Integration between Fusion and Naya is multi-faceted. Fusion models automatically sync within Naya, giving teams unified access, contextual version control, and a real-time documented project history. Beyond Fusion, Naya also connects 150+ integrations including Google Docs, Figma, and Miro, so the full project journey lives in one place. Designers, engineers, collaborators, and marketing teams can all view models, review project files, leave comments, track changes, and build clear product narratives from one platform.

3D Model designs from Fusion along with 150+ integrations automatically syncs to Naya.

“What I love about Naya is how it centralizes all my tools and visualizes the entire development of a project,” Uyeda says. “Having the visual legacy of the rest of the work behind a final result is vital for product storytelling. Designers, business partners, and collaborators can easily track exactly where the project is, see what decisions have been made, and what still needs attention. This documented project history eliminates excuses, keeps momentum going, and saves me weeks of work.”

Uyeda and his team are currently working on a new installation at RESET called Sky Table. This 40-foot-long reflective dining table designed with Fusion is an ambitious project from the design to materials. With their Fusion models syncing directly into Naya, the team was able to leverage Naya’s powerful AI Cost Estimator and Sustainability AI tools early in the design process, gaining visibility into how design decisions affected cost, material quantities, and environmental impact. This data gave them a foundation for more transparent vendor conversations and value engineering discussions.

Sky Table final design with Fusion. Courtesy of Ben Uyeda.
Rendering of Sky Table designed with Fusion. Courtesy of Ben Uyeda.

“Having cost data instantly rather than waiting days for a quote was amazing because it helped us move fast, and the real-world results validated Naya’s cost estimates—they were spot-on,” Uyeda says.

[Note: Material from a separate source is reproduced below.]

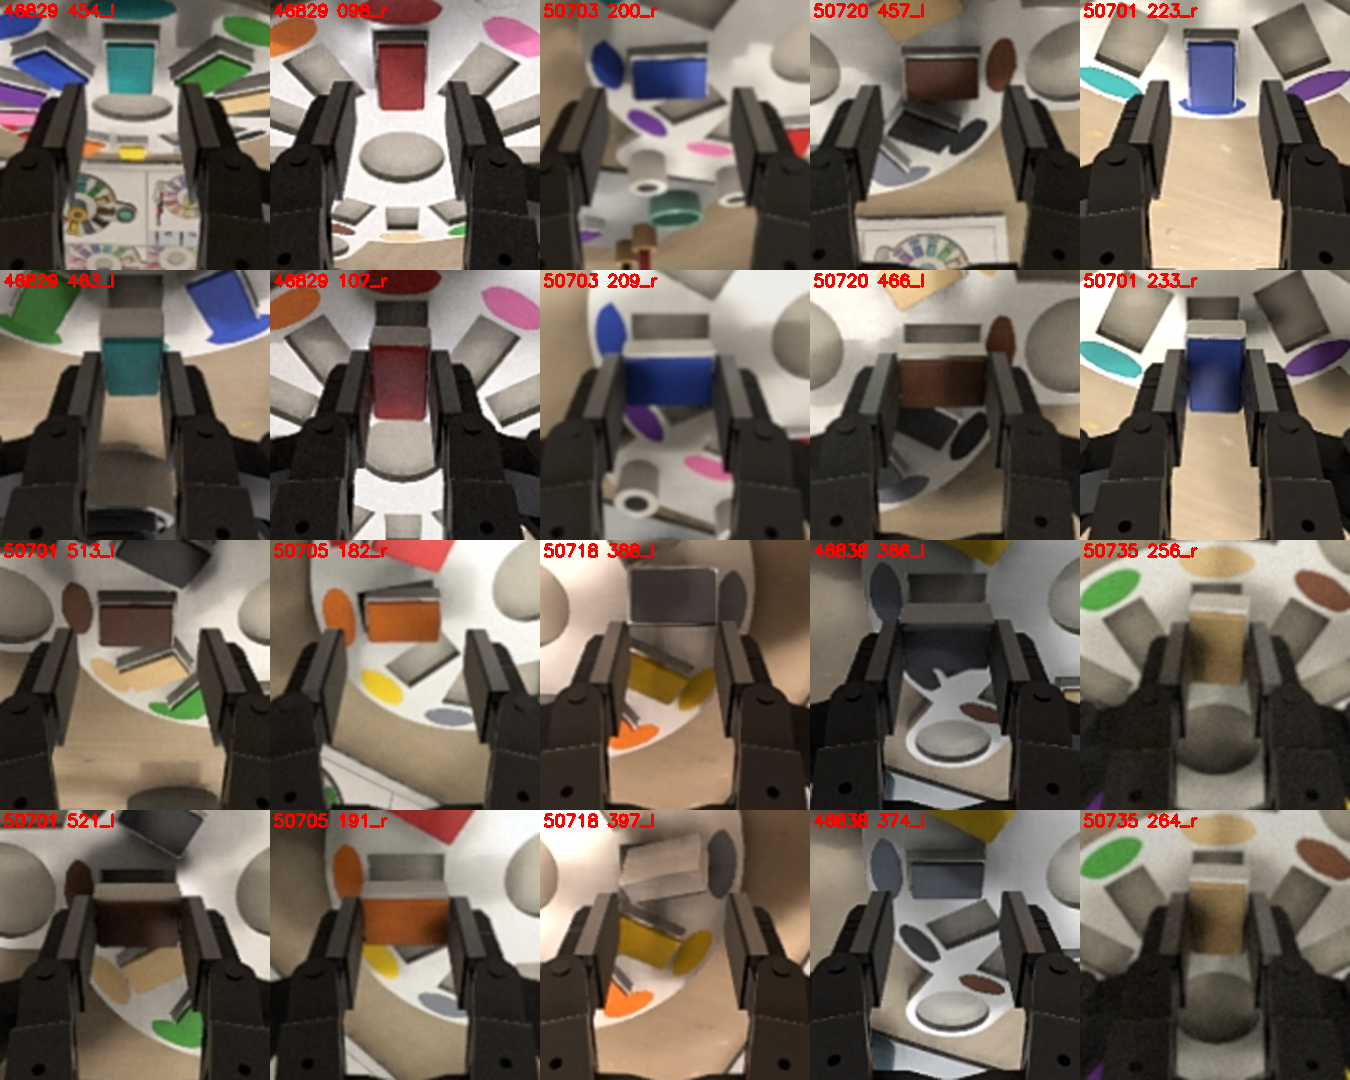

Manufacturing Cost and Environmental Analysis (Naya Estimation AI & Sustainability AI). Courtesy of Naya Studio.

Convergence in a single place

In many ways, RESET is more than just a hotel. It’s what happens when architecture, product design, fabrication, and media come together into one integrated experience. For Uyeda, it’s a total connection across everything he does.

“If you can share the process, you’re not just designing and making a place or a product,” Uyeda says. “You’re building an entire community.”